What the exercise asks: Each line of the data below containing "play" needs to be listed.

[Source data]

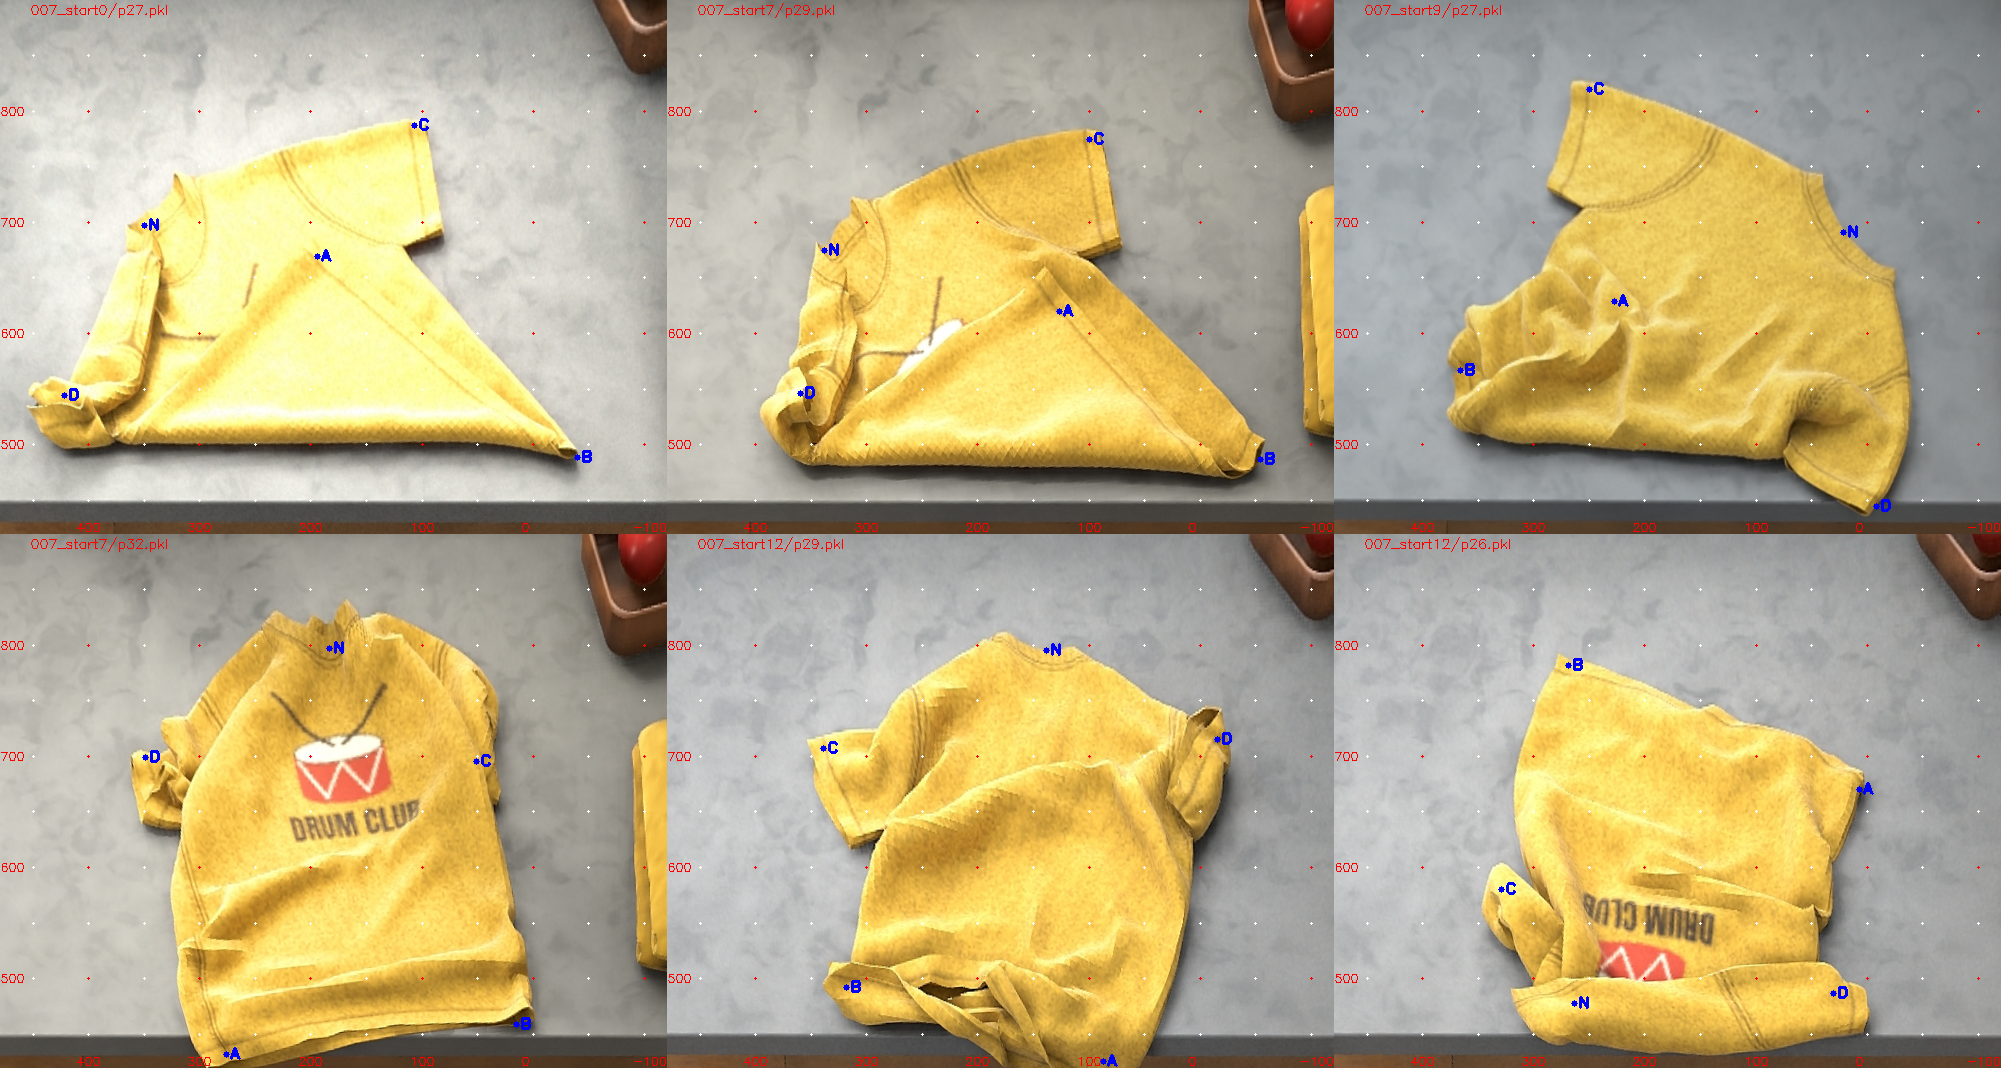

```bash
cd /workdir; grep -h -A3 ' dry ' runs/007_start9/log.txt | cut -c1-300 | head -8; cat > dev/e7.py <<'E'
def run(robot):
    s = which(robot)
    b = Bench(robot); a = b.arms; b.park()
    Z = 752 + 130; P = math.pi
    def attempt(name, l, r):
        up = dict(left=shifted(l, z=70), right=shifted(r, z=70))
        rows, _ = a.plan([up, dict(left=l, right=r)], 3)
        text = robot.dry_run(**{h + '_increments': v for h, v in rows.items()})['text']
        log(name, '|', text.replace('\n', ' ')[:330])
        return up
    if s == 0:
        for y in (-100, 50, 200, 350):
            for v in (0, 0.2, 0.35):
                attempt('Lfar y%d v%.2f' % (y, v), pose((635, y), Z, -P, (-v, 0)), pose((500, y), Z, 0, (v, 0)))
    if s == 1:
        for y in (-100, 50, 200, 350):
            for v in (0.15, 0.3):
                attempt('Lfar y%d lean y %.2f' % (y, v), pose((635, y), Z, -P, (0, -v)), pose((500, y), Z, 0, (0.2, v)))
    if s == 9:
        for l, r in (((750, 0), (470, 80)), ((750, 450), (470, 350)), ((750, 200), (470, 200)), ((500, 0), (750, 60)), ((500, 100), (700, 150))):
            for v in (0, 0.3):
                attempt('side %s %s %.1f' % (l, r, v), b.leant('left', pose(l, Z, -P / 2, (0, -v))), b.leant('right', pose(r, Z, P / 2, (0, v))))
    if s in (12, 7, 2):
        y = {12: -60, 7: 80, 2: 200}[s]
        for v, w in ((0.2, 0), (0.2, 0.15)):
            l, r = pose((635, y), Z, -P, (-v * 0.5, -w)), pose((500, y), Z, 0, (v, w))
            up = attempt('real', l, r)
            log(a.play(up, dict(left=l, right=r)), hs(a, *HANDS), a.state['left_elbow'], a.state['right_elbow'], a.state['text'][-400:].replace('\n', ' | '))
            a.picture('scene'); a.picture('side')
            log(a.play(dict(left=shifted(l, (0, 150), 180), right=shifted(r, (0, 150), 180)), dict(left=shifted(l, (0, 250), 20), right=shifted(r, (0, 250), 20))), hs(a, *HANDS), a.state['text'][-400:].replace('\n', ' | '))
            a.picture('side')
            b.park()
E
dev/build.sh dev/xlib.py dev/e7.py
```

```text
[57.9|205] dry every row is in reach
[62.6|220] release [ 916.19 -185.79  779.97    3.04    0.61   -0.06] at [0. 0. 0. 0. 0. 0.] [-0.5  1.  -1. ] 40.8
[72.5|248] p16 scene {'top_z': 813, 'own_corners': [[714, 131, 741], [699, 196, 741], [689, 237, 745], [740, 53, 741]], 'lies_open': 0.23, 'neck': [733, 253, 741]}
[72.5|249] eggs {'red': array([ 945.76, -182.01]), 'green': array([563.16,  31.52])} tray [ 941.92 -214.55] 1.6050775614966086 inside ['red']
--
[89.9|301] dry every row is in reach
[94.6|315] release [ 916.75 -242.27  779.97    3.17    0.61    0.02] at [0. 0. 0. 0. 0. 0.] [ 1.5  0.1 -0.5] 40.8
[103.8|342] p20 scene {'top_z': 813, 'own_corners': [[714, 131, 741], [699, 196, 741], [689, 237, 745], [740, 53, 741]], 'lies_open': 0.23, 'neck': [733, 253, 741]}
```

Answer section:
            log(a.play(up, dict(left=l, right=r)), hs(a, *HANDS), a.state['left_elbow'], a.state['right_elbow'], a.state['text'][-400:].replace('\n', ' | '))
            log(a.play(dict(left=shifted(l, (0, 150), 180), right=shifted(r, (0, 150), 180)), dict(left=shifted(l, (0, 250), 20), right=shifted(r, (0, 250), 20))), hs(a, *HANDS), a.state['text'][-400:].replace('\n', ' | '))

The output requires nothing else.